Window combines mixed-media art, prop design and music to build a visual and performative persona centered on postcards and a handmade papier-mâché head. She performs at San Francisco's first Sapphic Pride Block Party and used the head as a marketing prop, wearing it while traveling on BART between Oakland and San Francisco. Childhood instability across Chicago, New York and Switzerland and time in the child protective system shaped an acute sensitivity to change and belonging. Postcard Memories explores home as a feeling of ease, safety and the ability to dream freely amid global displacement.
As a kid, Window moved often. She spent the majority of her childhood around Chicago, as well as in New York and Switzerland.
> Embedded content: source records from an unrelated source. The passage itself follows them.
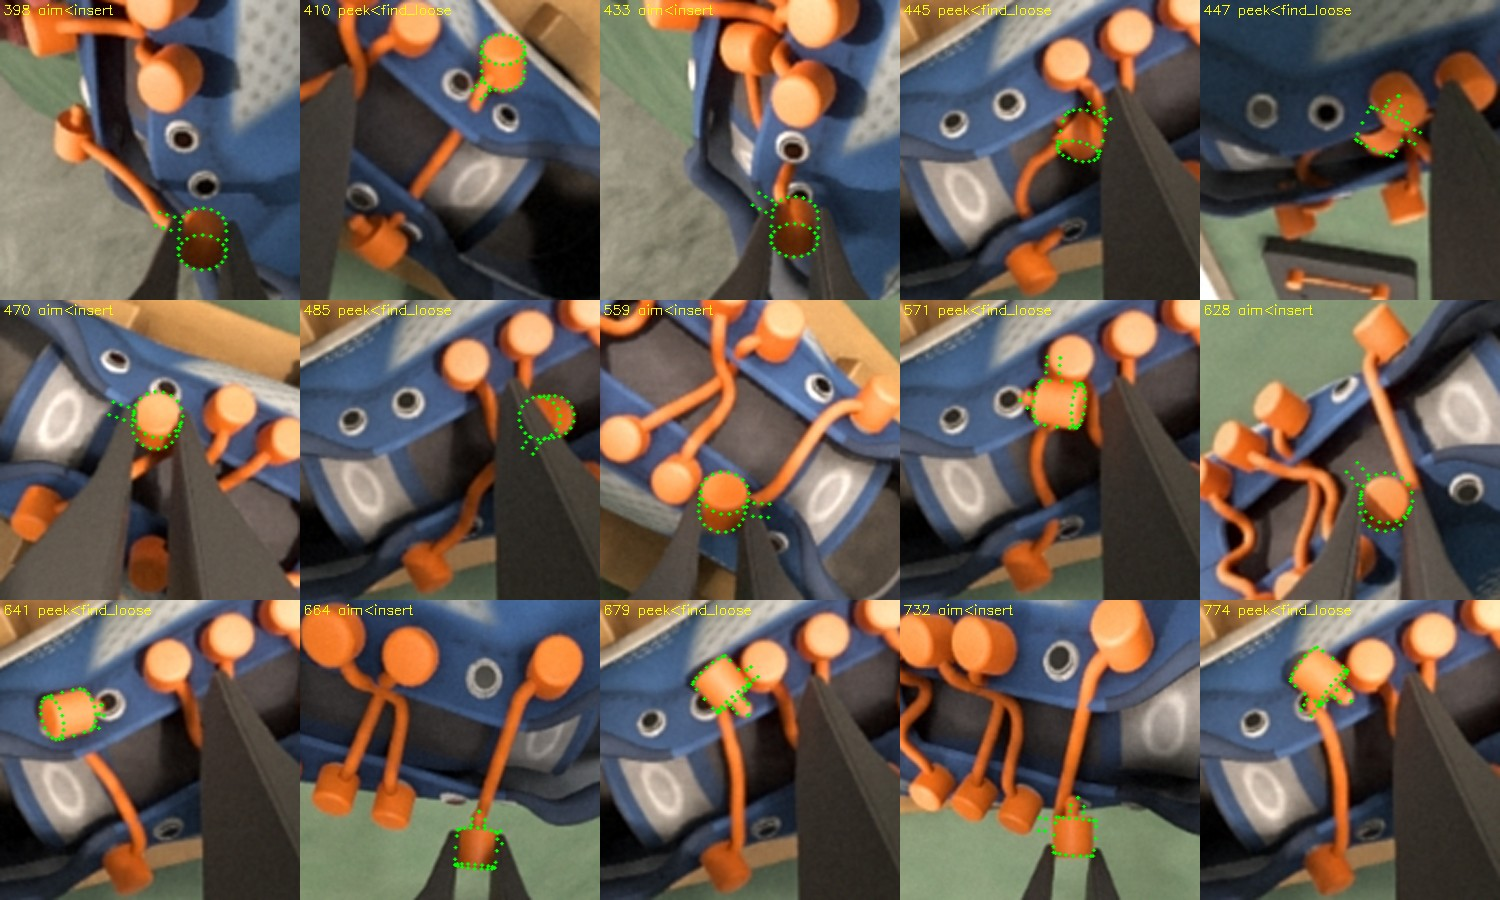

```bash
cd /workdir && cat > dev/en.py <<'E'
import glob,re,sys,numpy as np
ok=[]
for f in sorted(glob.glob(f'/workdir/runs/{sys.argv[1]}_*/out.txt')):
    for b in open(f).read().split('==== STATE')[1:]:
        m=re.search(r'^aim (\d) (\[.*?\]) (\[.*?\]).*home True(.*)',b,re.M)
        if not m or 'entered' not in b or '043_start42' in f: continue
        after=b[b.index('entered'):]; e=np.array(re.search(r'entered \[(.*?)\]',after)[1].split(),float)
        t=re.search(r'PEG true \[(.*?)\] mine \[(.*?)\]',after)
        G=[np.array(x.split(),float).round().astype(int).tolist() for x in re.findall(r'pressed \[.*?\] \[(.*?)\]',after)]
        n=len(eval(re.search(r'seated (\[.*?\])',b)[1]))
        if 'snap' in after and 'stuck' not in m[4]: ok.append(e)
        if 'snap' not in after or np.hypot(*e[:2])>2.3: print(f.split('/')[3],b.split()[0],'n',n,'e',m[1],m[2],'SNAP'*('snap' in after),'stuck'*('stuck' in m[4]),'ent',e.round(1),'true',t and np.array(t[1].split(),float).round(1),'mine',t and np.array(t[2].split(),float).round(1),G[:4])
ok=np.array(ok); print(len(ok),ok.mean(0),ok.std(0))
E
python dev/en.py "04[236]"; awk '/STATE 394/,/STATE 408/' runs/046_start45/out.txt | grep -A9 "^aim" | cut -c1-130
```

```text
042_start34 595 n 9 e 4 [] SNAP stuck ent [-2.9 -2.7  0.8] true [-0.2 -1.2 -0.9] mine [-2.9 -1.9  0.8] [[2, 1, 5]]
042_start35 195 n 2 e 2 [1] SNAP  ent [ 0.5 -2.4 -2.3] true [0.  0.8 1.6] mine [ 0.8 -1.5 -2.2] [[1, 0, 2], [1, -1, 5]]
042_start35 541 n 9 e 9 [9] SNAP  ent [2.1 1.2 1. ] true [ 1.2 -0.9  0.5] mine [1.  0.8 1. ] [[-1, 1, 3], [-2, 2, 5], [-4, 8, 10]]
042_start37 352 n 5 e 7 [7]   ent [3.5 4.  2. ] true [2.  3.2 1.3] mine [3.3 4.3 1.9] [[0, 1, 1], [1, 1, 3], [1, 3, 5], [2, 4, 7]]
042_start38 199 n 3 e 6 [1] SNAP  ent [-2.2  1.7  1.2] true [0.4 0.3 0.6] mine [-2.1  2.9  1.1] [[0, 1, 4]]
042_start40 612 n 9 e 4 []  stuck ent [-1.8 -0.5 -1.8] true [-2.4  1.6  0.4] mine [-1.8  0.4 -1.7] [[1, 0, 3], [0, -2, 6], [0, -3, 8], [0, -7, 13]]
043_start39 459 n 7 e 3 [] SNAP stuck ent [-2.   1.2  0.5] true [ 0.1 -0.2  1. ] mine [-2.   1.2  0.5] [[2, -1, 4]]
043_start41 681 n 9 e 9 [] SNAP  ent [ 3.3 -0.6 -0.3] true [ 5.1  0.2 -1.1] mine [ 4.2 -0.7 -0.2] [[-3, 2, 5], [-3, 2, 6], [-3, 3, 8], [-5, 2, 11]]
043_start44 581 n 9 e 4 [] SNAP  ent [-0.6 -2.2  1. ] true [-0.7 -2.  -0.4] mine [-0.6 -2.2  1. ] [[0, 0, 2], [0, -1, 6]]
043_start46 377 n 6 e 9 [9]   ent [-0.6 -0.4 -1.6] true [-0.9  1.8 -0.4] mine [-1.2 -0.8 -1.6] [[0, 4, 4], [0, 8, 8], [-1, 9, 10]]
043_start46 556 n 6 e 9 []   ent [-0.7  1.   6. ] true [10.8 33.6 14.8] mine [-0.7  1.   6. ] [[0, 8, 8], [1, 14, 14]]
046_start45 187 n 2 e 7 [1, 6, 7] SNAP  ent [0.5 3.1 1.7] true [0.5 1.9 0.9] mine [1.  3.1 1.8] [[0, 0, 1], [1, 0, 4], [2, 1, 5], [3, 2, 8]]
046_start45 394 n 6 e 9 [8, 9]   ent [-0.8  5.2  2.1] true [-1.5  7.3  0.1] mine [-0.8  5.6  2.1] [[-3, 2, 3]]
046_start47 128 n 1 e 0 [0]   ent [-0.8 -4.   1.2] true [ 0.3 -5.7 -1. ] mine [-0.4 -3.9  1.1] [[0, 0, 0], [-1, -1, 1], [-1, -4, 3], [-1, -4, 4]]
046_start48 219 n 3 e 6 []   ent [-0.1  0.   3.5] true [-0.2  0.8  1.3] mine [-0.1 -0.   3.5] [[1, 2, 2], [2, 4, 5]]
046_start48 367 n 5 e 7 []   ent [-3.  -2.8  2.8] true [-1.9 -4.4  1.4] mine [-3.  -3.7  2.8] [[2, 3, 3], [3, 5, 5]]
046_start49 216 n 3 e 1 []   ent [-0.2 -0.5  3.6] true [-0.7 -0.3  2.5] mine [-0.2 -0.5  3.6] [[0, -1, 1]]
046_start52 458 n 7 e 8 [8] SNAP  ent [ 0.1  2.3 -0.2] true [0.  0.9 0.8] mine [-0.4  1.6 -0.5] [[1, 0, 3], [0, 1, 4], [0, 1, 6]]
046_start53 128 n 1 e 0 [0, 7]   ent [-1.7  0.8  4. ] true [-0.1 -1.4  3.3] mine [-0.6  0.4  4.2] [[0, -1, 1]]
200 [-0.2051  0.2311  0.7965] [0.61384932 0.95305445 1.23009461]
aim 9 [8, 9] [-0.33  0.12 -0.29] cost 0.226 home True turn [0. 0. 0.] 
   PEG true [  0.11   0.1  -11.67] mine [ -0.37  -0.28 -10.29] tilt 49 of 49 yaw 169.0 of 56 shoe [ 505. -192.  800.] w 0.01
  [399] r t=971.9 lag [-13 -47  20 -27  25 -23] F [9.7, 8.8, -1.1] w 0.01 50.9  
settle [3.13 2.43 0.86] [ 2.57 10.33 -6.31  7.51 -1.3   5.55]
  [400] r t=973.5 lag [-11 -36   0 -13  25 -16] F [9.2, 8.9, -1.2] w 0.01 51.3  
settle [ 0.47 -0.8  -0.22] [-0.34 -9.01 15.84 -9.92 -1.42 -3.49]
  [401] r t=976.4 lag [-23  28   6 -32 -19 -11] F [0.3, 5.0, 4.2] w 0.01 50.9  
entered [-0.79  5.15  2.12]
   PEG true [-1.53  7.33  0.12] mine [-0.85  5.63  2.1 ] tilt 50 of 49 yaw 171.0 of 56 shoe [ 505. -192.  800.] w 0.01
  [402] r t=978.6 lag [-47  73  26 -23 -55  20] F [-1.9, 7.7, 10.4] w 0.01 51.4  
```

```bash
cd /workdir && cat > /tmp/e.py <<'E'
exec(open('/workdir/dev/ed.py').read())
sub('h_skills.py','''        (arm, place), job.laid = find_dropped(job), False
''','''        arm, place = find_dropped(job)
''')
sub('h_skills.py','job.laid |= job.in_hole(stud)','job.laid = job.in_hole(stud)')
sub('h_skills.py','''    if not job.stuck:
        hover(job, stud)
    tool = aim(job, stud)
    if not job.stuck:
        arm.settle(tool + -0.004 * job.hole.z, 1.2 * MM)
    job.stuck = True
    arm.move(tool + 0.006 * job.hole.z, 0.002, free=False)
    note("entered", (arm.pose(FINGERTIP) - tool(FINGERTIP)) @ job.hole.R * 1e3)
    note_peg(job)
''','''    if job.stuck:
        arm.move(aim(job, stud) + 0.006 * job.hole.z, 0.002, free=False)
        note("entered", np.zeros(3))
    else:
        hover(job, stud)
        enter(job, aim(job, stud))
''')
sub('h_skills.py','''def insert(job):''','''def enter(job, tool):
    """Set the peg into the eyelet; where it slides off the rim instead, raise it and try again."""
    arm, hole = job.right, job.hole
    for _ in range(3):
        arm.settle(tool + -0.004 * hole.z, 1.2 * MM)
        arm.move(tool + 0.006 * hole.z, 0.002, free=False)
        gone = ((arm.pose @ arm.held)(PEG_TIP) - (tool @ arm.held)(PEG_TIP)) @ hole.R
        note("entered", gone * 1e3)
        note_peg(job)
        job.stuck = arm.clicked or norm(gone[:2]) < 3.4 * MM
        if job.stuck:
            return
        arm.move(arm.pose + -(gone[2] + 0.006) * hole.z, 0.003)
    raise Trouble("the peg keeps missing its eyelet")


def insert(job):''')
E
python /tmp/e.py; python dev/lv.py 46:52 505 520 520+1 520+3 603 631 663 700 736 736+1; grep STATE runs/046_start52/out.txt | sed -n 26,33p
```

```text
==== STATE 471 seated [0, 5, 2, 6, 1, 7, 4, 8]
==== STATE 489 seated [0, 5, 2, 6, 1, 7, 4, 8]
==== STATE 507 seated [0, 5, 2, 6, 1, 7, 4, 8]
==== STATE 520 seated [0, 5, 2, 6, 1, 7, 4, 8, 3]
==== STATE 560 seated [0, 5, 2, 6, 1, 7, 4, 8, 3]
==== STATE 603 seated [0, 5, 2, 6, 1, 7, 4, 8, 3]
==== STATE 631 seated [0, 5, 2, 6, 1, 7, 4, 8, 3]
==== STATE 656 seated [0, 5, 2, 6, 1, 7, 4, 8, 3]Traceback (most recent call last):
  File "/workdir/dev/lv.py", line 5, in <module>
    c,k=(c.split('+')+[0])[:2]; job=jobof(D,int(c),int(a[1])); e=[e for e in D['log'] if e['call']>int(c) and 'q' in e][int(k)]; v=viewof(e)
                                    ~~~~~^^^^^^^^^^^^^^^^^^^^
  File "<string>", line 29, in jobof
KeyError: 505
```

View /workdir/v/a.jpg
Partially raised by her grandparents, Window also spent time in "the system," she says, in reference to child protective services. "One of the few things that kept me connected to my foundation was my father," Window says in a call with KQED. Although he left the family when she was a baby, he'd send her postcards from the places he'd visit, and she'd keep them in a little folder.
"It took me a while to realize that I didn't have a sense of 'home' in the way that a lot of my friends did," says Window. She soon became sensitive to the idea of change, and simultaneously curious about what connects people. The title track on Postcard Memories is inspired by the complicated idea of "home," which takes on an added layer given the increase in displacement and deportation in the U.S. and around the globe. "We're living in a time where so many people, here and abroad, are being displaced by violence, greed and forces beyond our control," she says. Window's experience showed her that home isn't necessarily a place, but a feeling: one of ease, safety and the "ability to dream freely."
Window, who performs this weekend at San Francisco's first Sapphic Pride Block Party, says she made the crafty cranium out of glue, water, newspaper, cardboard, paint and yarn. And she's worn it herself. "I actually went around the whole city," says Window, explaining how she took BART between Oakland and San Francisco, "in that head, with that postcard."